These are reportedly, depending on who you talk to, either some of the last words of G.K. Chesterton, or the very last words ever sad by him. Either way, the sentiment is one of parting words.
It calls to mind the same kind of wrap up music that Solomon uses at the end of Ecclesiastes.
Ecclesiastes 12:13
Let us hear the conclusion of the whole matter: Fear God, and keep his commandments: for this is the whole duty of man.
There is light and there is darkness and they are mutually exclusive. You must choose one or the other. To refuse to make a choice is to choose the darkness.
Acts 17:30
God commandeth all men every where to repent.

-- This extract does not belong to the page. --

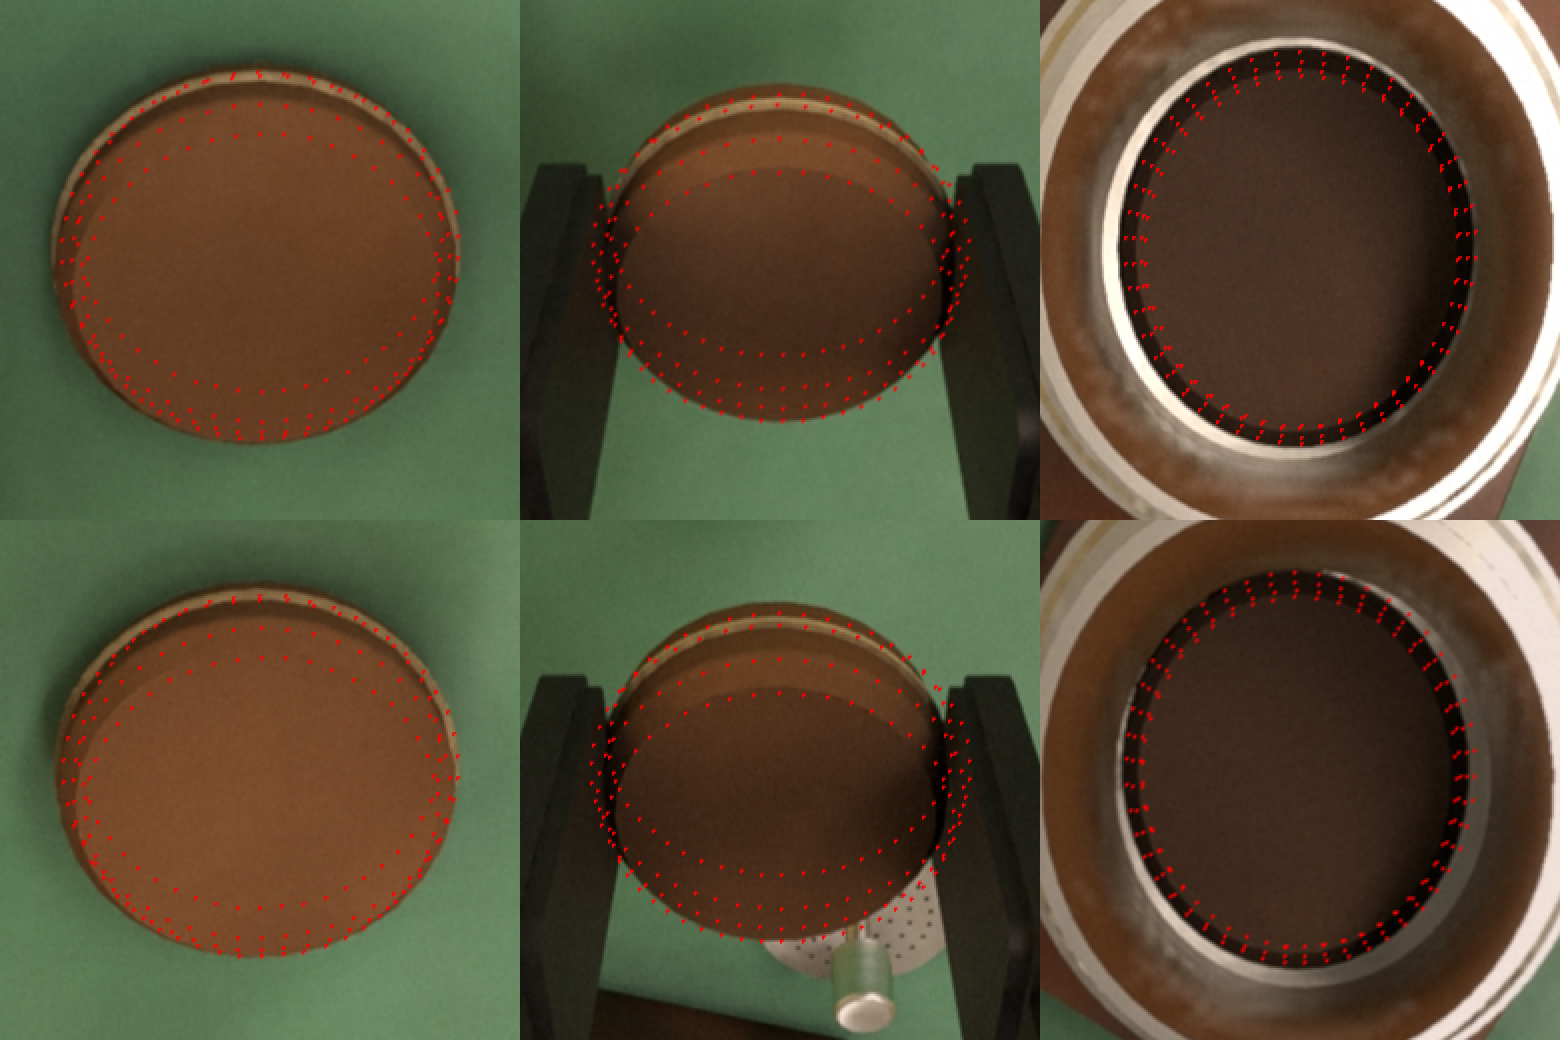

Everyone has been commanded by God to repent. To not repent is to repent of repentance. Everyone repents of something. They either repent of their repentlessness or they repent of the idea of having to something to repent of.
“‘Have you ever noticed,’ said Dimble, ‘that the universe, and every bit of the universe is always hardening and narrowing and coming to a point?’ His wife waited as those wait who know by long experience the mental processes of the person who is talking to them. ‘I mean this,’ said Dimble in answer to the question she had not asked. ‘If you dip into any college, or school, or parish, or family – anything you like – at a given point in its history, you always find that there was a time before that point when there was more elbow room and contrasts weren’t quite so sharp; and that there’s going to be a time after that point when there is even less room for indecision and choices are even more momentous. Good is always getting better and bad is always getting worse: the possibilities of even apparent neutrality are always diminishing. The whole thing is sorting itself out all the time, coming to a point, getting sharper and harder.’” — C.S. Lewis, That Hideous Strength
Neutrality is not impractical, it is impossible and that fact is becoming increasingly more obvious as God continues to bring everything under one head, the Lord Jesus Christ.
"As we reject the myth of neutrality, we must remember that we are not rejecting neutrality as a bad thing, but rather as an impossible thing." — Douglas Wilson, Excused Absence
It is Christ or chaos. There is no third way. There is Christ, the Light of the World, and there is the utter darkness. Choose wisely. Choose faithfully. But you will have to choose.